En 2016, le Conseil Constitutionnel censure cette disposition. Décision dans laquelle le rejoint la Cour de Justice de l’Union Européenne. Un nouveau recours est alors déposé dénonçant le traitement différencié fait entre les filiales françaises et les filiales situées dans un autre pays membre.

Le Conseil Constitutionnel donne alors à nouveau raison aux plaignants et invalide l’impôt dans sa totalité. Rendu inconstitutionnel, l’impôt doit alors être remboursé sur toute sa période d’activité, une somme estimée à plus de 9 milliards d’euros.

Les dogmes libéraux gravés dans le marbre

La presse bourgeoise se gausse depuis du montant, taxant d’incompétent le législateur. La véritable question qui devrait se poser est pourquoi est-ce qu’une législation européenne vient aussi grossièrement encourager le dumping fiscal ?

Il ne s’agit pas d’un effet de bord d’une législation poursuivant un autre but. Ici la directive n’a que pour seul but d’empêcher un pays de taxer un deuxième fois les bénéfices d’une entreprise afin d’assurer une concurrence fiscale libre et non faussée. La directive encourage donc directement le dumping fiscal.

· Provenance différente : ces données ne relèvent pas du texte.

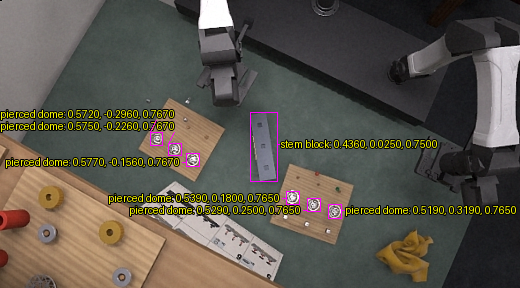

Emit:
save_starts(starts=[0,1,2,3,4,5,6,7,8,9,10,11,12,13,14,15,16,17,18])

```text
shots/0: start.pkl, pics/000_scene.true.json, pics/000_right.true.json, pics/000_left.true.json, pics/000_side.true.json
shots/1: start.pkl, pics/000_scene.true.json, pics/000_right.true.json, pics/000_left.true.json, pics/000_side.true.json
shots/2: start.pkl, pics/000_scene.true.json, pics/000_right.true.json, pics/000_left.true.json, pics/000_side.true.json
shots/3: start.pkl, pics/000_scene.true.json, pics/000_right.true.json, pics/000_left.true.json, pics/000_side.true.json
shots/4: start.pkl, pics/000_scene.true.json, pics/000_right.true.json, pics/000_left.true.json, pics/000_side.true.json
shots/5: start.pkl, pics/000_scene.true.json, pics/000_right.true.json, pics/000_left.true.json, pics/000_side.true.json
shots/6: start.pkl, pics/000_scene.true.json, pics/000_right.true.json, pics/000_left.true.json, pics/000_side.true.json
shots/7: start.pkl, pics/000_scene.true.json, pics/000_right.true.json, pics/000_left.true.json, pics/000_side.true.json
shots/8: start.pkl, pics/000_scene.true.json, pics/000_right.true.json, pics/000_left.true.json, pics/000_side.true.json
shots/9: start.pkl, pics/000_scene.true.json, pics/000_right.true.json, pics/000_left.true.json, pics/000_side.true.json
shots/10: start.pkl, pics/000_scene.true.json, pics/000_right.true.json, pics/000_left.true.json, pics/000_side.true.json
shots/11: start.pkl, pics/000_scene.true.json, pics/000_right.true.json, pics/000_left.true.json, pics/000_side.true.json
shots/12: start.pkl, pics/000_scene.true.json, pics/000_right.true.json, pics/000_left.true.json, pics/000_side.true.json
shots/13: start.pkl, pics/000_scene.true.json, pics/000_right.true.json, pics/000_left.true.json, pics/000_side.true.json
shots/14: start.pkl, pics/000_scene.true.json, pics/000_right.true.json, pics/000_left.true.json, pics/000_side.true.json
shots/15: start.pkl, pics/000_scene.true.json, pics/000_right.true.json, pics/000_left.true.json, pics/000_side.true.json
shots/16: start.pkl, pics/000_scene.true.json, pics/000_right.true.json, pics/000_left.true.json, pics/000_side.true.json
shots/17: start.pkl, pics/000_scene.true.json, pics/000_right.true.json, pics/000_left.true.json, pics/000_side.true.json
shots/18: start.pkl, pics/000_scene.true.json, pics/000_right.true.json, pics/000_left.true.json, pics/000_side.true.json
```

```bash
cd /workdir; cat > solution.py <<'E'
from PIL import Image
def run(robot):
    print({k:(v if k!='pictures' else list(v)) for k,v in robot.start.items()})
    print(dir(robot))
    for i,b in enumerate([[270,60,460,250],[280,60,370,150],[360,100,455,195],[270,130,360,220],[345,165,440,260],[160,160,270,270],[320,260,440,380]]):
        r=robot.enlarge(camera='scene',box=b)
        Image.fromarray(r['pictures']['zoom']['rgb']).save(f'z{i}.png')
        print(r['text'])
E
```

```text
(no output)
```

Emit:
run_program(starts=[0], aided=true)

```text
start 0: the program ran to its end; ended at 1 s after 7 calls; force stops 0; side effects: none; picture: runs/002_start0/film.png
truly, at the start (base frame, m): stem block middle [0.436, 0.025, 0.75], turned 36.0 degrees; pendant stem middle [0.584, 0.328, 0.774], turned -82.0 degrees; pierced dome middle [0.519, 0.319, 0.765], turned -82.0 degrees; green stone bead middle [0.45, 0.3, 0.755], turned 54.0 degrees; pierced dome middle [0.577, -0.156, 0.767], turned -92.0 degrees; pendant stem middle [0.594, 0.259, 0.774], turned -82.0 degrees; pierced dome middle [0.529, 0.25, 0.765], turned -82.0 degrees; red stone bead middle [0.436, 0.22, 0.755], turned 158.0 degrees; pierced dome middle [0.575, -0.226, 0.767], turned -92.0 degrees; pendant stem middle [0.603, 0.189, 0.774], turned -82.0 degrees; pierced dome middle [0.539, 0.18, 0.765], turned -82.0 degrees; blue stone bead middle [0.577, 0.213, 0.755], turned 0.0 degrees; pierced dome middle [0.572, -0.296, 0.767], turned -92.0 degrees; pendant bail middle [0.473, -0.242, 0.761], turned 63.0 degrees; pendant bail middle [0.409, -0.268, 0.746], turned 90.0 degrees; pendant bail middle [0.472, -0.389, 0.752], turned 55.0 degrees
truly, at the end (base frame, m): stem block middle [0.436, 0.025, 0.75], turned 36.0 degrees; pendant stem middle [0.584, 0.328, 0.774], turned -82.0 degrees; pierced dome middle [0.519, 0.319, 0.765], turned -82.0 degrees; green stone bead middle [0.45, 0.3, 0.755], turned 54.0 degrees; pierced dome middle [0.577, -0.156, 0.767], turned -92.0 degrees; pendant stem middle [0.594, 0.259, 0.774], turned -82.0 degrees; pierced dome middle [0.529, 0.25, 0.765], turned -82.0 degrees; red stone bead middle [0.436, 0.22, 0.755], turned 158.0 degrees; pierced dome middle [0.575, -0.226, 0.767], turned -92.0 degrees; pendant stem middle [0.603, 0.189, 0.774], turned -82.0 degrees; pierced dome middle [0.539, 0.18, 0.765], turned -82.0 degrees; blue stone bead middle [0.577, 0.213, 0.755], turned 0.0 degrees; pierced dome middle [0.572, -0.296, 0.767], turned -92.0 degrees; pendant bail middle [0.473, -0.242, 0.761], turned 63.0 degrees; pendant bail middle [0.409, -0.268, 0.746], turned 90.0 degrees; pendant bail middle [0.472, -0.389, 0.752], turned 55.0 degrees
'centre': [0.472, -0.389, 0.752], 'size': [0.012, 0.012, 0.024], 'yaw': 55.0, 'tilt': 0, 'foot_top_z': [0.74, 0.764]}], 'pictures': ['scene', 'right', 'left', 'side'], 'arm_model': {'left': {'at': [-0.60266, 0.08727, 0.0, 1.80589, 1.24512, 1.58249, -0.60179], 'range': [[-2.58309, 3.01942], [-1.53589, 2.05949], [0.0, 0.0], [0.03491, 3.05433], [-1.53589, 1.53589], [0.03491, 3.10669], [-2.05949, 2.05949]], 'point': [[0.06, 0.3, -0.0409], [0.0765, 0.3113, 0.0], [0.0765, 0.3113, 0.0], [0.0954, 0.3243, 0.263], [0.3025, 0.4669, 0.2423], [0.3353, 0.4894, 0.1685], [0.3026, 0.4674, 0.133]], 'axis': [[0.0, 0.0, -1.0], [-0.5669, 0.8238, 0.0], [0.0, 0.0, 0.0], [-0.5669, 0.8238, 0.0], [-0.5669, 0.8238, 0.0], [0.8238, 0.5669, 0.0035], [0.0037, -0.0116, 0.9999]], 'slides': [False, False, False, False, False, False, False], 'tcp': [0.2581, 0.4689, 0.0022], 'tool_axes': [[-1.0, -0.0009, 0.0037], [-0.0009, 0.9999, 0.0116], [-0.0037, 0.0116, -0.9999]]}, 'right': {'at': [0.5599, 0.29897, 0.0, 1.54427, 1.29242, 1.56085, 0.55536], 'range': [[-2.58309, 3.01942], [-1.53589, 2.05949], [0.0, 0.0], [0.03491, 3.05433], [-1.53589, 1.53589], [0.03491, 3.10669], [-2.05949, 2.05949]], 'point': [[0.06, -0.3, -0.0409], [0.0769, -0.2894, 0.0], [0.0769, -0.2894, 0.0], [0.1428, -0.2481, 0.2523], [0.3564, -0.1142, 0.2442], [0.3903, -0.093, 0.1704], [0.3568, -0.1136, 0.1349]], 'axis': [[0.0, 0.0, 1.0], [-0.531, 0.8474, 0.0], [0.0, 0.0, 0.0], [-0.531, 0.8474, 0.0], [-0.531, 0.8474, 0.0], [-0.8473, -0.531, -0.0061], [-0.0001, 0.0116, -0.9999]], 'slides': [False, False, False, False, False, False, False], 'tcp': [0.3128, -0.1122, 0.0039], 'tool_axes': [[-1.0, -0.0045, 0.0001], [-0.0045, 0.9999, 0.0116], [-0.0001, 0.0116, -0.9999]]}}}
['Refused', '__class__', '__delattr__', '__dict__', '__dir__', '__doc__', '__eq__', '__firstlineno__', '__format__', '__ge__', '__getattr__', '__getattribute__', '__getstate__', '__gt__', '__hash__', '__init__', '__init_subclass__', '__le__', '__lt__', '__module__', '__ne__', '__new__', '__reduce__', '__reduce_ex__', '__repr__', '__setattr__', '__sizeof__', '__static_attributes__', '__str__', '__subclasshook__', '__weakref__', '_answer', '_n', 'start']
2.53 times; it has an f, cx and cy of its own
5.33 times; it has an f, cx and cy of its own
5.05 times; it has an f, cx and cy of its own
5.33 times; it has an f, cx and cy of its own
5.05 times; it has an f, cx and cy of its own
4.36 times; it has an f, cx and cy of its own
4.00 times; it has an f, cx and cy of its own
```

Et alors même que la taxe sur les dividendes ne remettait pas directement en cause cette concurrence en matière fiscale, la rédaction de la directive est faite de telle sorte qu’elle empêche finalement une taxation. C’est la capacité même du législateur qui est entravée par les dogmes libéraux inscrits dans le droit de l’Union Européenne.

Aujourd’hui le droit de l’Union Européenne a coûté plus de 9 milliards qui devront être rendus à des multinationales telles que Total, Danone, etc. 9 milliards qui auraient pu servir à l’éducation, aux hôpitaux, et autres services publics. 

Les frontières toujours gagnantes du capital

L’Union Européenne n’est pas toujours portée comme un seul et même espace économique. Si la directive sur l’imposition des sociétés mères et filiales consacre cette notion pour éviter toute imposition, les ordonnances sur le code du travail font l’inverse.

Le périmètre géographique d’appréciation des difficultés économiques est limité au seul cadre national. Une société mère dont on ne peut imposer les profits réalisés par une filiale ne peut pas non plus se voir reprocher la bonne santé financière de cette filiale en cas de licenciements économiques.

Pour les capitalistes, les frontières sont toujours une source de profit.